Arachidonic acid upregulates FAM134B-mediated ER-phagy in a PPAR γ-depended manner.
(A) Western blot of PPARγ expression in varying concentration of AA under irradiation. (B) Molecular docking analysis between PPARγ and the fam134b promoter. (C) Immunofluorescence staining of HSPA5 (red) and FAM134B (green) in Beas-2b cells with or without following PPARγ inhibitor (T0070907) administration. (D) Representative confocal microscopy images of ER (green) and lysosome (red) distribution across groups. (E) Western blot of FAM134B expression between the T0070907-treated group and the control group. (F) Consensus DNA binding motif for PPARγ. (G) ChIP-qPCR analysis of PPARγ occupancy at the Fam134b promoter region in cells treated with 10μM T0070907 or DMSO control. (H) Dual-luciferase reporter assay of PPARγ transactivation at the Fam134b promoter. (I) Schematic mechanism of gut microbiota-derived arachidonic acid mediates PPARγ-dependent activation of FAM134B-mediated ER-phagy to ameliorate RILI. n = 3 per group. Data are presented as mean ± SD. Statistical comparisons were performed by two-way ANOVA with Tukey’s post hoc test (G-H). * p < 0.05, ** p < 0.01, *** p < 0.001.
Fig 11.
Arachidonic acid protects against radiation induced lung injury in mice by Activating PPAR γ.
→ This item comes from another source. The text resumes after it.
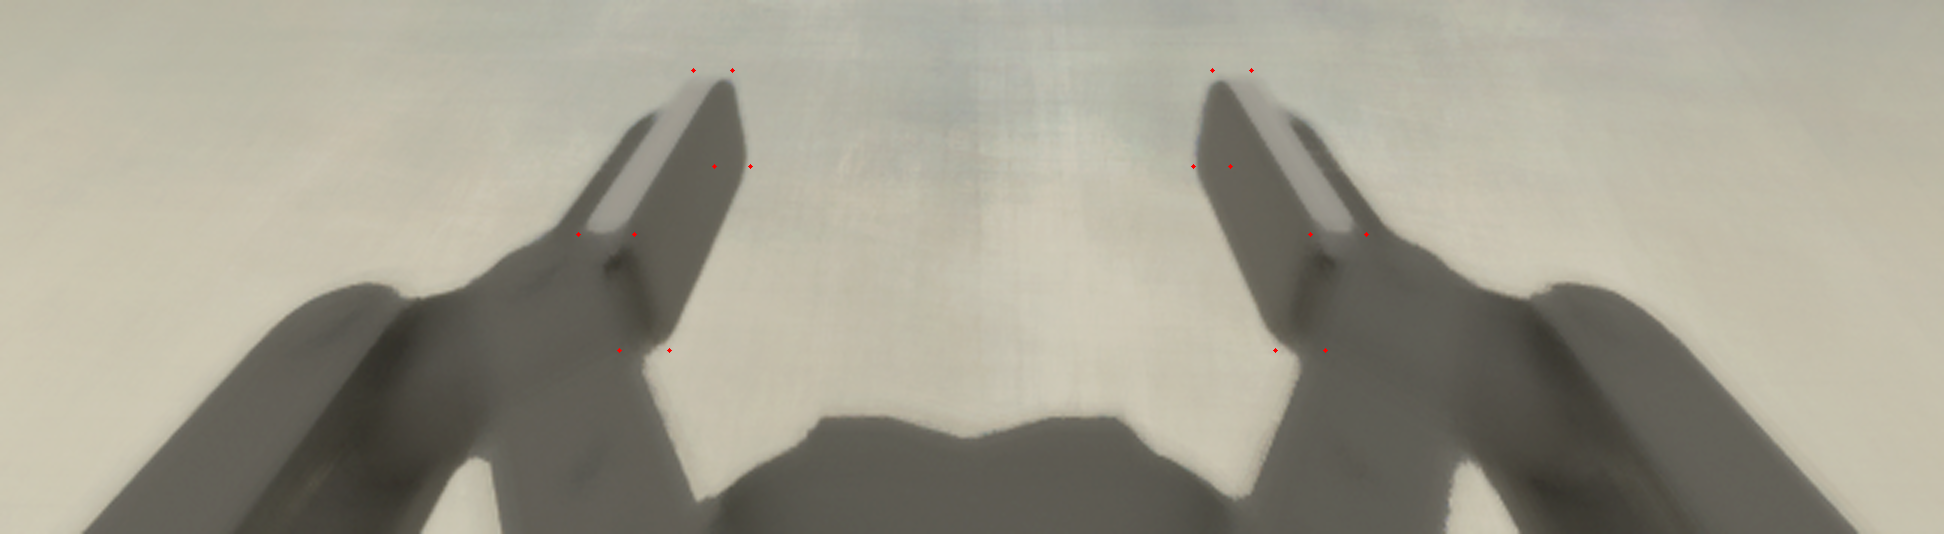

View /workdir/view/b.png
(A) The timeline of experimental interventions and sampling. (B) Representative Masson’s trichrome, and H&E staining of lung tissues (100× and 400×). (C-F) BALF levels of IL-1β, IL-4, IL-6 and IFN-γ quantified by ELISA. (G, H) GSH and MDA levels of lung tissue. (I) Lung wet/dry weight ratio across groups. (J) The change of body weight of each experimental mice after 20 Gy TLI. n = 6 per group. (K) Western blot of ER adaptive response-related proteins, including HSPA5, PERK, IRE1α, ATF6, FAM134B, and LC3B I/II, using lung tissue from mice. n = 3 per group. (L) Transmission electron microscopy images showing ER morphology across groups. Data are presented as mean ± SD. Statistical comparisons were performed using one-way ANOVA with Tukey’s post hoc test. * p < 0.05, ** p < 0.01, *** p < 0.001.